The free health service was paid for directly through government income, with no fees paid at the point of delivery. Government income was increased for the Welfare state expenditure by a severe increase in marginal tax rates for the wealthy business owner in particular, as part of what the Labour government largly saw as the redistribution of the wealth created by the working class from the owners of large-scale industry to the workers.

The collective principle asserts that… no society can legitimately call itself civilized if a sick person is denied medical aid because of lack of means. Aneurin Bevan, In Place of Fear, p100 

On the “appointed day”, July 5, 1948, having overcome political opposition from both the Conservative Party and from within his own party, and after a dramatic show down with the British Medical Association, which had threatened to derail the National Health Service scheme before it had even begun, as medical practitioners continued to withhold their support just months before the launch of the service, Bevan’s National Health Service Act of 1946 came into force.

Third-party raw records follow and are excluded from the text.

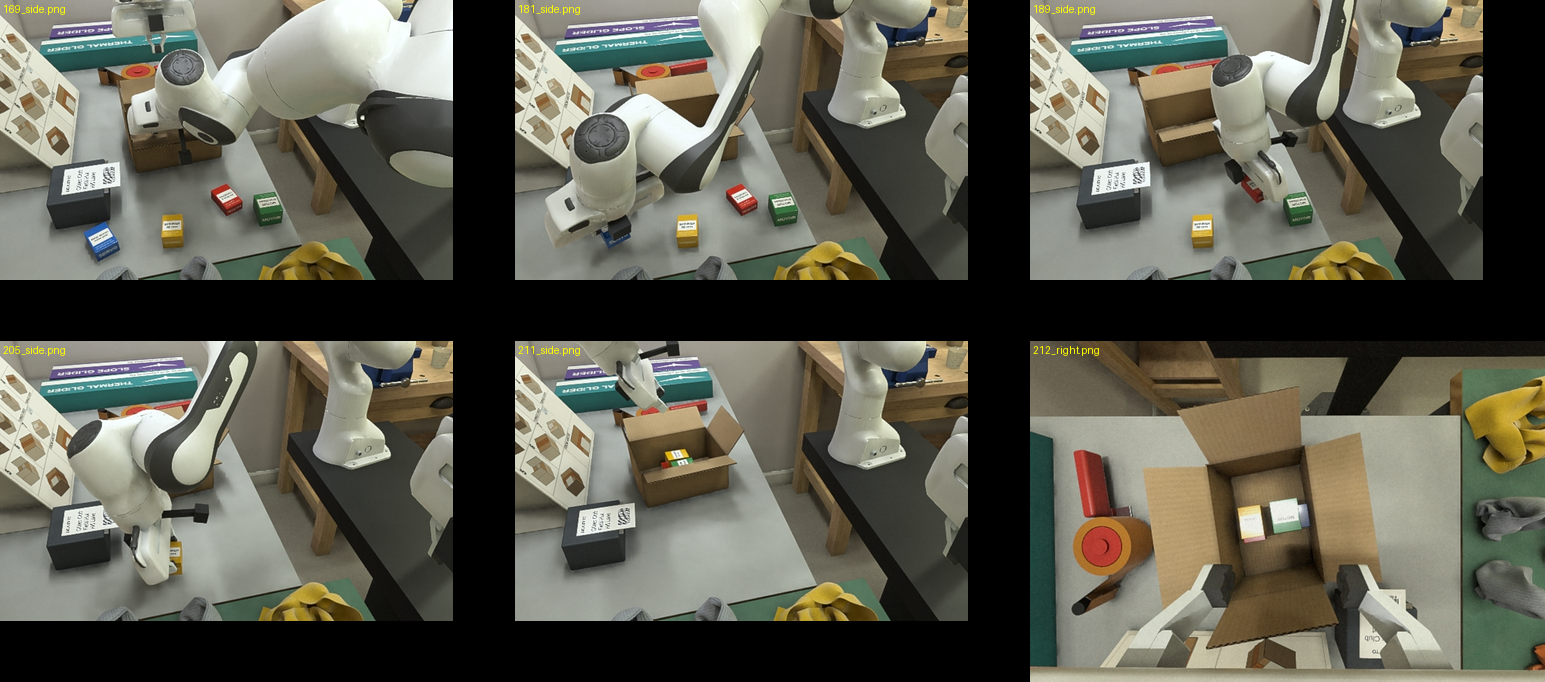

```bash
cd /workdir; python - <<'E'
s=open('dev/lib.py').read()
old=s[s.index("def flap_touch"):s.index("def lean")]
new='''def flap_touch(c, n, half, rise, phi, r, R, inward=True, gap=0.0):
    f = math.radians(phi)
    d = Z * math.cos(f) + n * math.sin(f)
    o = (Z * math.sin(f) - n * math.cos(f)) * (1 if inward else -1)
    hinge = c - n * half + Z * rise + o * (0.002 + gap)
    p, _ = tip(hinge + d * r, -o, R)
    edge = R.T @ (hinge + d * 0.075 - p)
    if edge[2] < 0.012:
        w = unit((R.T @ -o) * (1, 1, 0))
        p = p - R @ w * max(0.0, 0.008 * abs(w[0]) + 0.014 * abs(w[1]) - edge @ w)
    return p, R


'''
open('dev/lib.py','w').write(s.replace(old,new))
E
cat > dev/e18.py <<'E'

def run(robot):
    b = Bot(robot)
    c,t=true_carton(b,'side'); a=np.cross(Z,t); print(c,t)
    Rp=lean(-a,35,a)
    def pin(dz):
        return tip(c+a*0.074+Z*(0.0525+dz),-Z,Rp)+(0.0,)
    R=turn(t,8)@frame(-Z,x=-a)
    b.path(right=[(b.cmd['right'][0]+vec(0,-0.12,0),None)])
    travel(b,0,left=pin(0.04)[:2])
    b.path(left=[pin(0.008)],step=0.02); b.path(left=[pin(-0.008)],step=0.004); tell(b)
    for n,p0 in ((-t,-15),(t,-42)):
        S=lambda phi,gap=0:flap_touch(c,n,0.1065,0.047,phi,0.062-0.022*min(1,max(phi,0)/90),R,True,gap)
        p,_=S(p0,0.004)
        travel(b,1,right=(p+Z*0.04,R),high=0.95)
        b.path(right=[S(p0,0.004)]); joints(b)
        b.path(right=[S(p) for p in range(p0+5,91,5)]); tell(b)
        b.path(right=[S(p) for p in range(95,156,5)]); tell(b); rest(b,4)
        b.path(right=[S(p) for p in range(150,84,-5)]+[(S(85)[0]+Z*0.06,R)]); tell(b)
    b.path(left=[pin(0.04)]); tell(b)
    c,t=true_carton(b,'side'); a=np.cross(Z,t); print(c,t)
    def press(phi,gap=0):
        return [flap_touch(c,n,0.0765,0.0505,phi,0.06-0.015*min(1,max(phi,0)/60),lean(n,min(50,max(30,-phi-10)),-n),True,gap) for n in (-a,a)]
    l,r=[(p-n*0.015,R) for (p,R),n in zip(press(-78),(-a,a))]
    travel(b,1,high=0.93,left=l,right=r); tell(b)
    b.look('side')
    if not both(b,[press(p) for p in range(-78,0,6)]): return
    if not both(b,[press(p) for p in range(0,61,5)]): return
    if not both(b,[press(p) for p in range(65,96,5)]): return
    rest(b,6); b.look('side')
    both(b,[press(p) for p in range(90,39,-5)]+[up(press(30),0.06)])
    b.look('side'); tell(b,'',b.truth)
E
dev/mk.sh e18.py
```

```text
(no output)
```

After eighteen months of ongoing dispute between the Ministry of Health and the BMA, Bevan finally managed to win over the support of the vast majority of the medical profession by offering a couple of minor concessions, but without compromising on the fundamental principles of his NHS proposals.

Bevan later gave the famous quote that, in order to broker the deal, he had “stuffed their mouths with gold”. Some 2,688 voluntary and municipal hospitals in England and Wales were nationalised and came under Bevan’s supervisory control as Health Minister.